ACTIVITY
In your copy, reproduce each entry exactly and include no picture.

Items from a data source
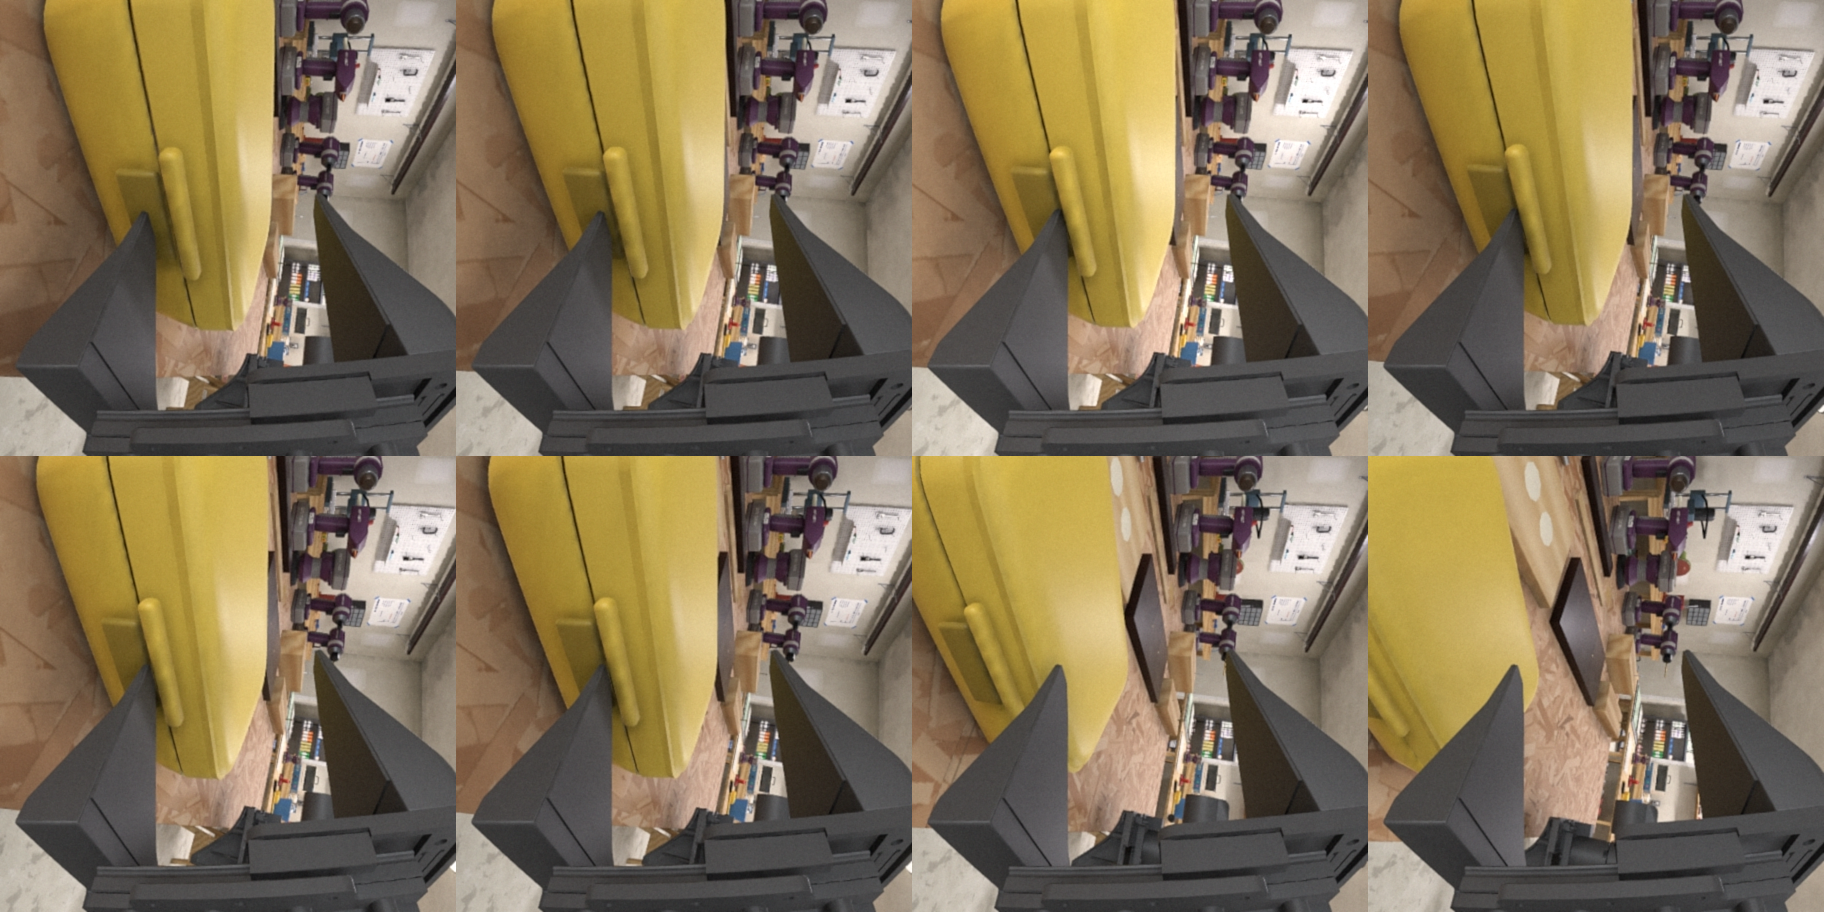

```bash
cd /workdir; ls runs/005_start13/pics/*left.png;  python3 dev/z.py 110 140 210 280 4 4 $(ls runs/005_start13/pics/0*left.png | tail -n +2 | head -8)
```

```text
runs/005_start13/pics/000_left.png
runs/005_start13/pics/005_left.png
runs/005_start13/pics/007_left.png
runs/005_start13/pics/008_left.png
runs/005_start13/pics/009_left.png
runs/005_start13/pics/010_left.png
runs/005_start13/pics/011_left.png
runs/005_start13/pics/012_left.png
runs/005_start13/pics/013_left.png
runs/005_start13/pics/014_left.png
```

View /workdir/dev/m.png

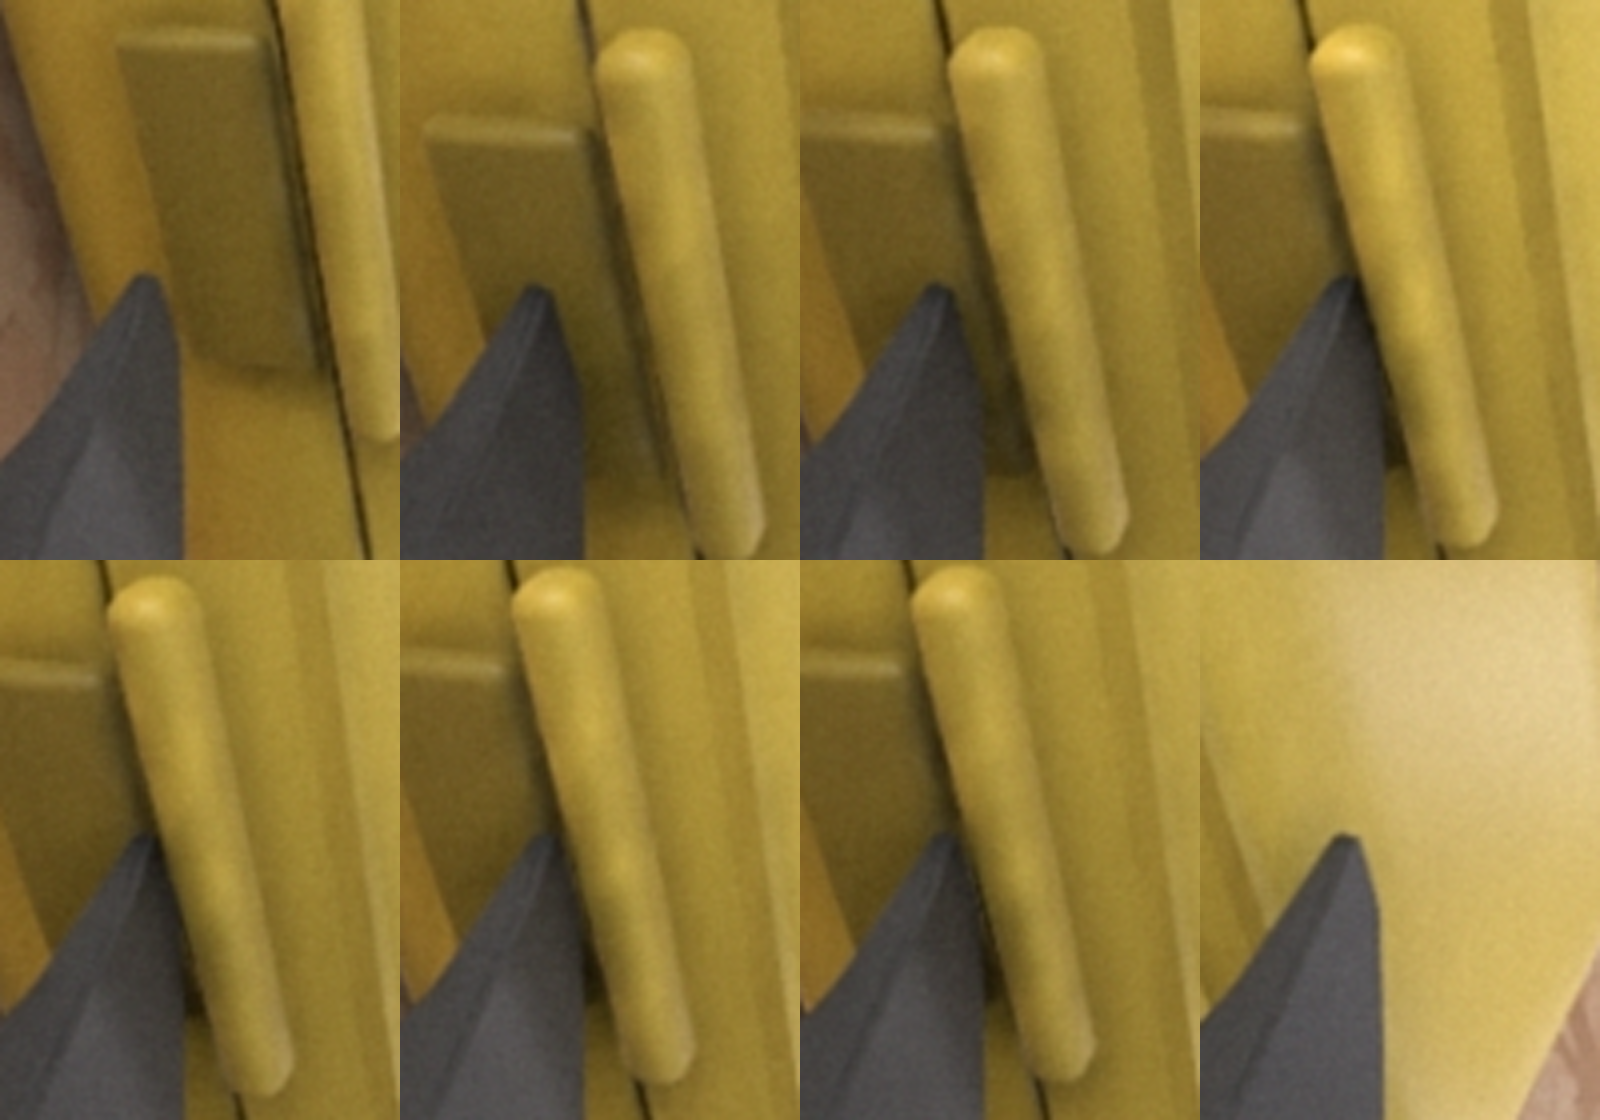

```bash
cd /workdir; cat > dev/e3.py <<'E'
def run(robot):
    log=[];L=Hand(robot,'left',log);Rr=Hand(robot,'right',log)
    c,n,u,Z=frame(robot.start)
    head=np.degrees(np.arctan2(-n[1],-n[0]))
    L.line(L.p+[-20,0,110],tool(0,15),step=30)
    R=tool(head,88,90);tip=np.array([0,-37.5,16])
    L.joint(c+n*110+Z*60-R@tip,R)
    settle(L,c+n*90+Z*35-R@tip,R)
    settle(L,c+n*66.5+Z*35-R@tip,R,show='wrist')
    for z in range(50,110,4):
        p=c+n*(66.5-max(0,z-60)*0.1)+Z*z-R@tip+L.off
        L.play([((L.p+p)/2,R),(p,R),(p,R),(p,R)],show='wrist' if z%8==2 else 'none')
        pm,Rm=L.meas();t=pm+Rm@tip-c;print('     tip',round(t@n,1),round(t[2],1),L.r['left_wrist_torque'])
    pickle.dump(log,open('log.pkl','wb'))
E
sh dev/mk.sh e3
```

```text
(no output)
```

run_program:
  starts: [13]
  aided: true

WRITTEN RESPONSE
```bash
cd /workdir; ls runs/005_start13/pics/*left.png;  python3 dev/z.py 110 140 210 280 4 4 $(ls runs/005_start13/pics/0*left.png | tail -n +2 | head -8)
```

```text
runs/005_start13/pics/000_left.png
runs/005_start13/pics/005_left.png
runs/005_start13/pics/007_left.png
runs/005_start13/pics/008_left.png
runs/005_start13/pics/009_left.png
runs/005_start13/pics/010_left.png
runs/005_start13/pics/011_left.png
runs/005_start13/pics/012_left.png
runs/005_start13/pics/013_left.png
runs/005_start13/pics/014_left.png
```

View /workdir/dev/m.png


```bash
cd /workdir; cat > dev/e3.py <<'E'
def run(robot):
    log=[];L=Hand(robot,'left',log);Rr=Hand(robot,'right',log)
    c,n,u,Z=frame(robot.start)
    head=np.degrees(np.arctan2(-n[1],-n[0]))
    L.line(L.p+[-20,0,110],tool(0,15),step=30)
    R=tool(head,88,90);tip=np.array([0,-37.5,16])
    L.joint(c+n*110+Z*60-R@tip,R)
    settle(L,c+n*90+Z*35-R@tip,R)
    settle(L,c+n*66.5+Z*35-R@tip,R,show='wrist')
    for z in range(50,110,4):
        p=c+n*(66.5-max(0,z-60)*0.1)+Z*z-R@tip+L.off
        L.play([((L.p+p)/2,R),(p,R),(p,R),(p,R)],show='wrist' if z%8==2 else 'none')
        pm,Rm=L.meas();t=pm+Rm@tip-c;print('     tip',round(t@n,1),round(t[2],1),L.r['left_wrist_torque'])
    pickle.dump(log,open('log.pkl','wb'))
E
sh dev/mk.sh e3
```

```text
(no output)
```

run_program:
  starts: [13]
  aided: true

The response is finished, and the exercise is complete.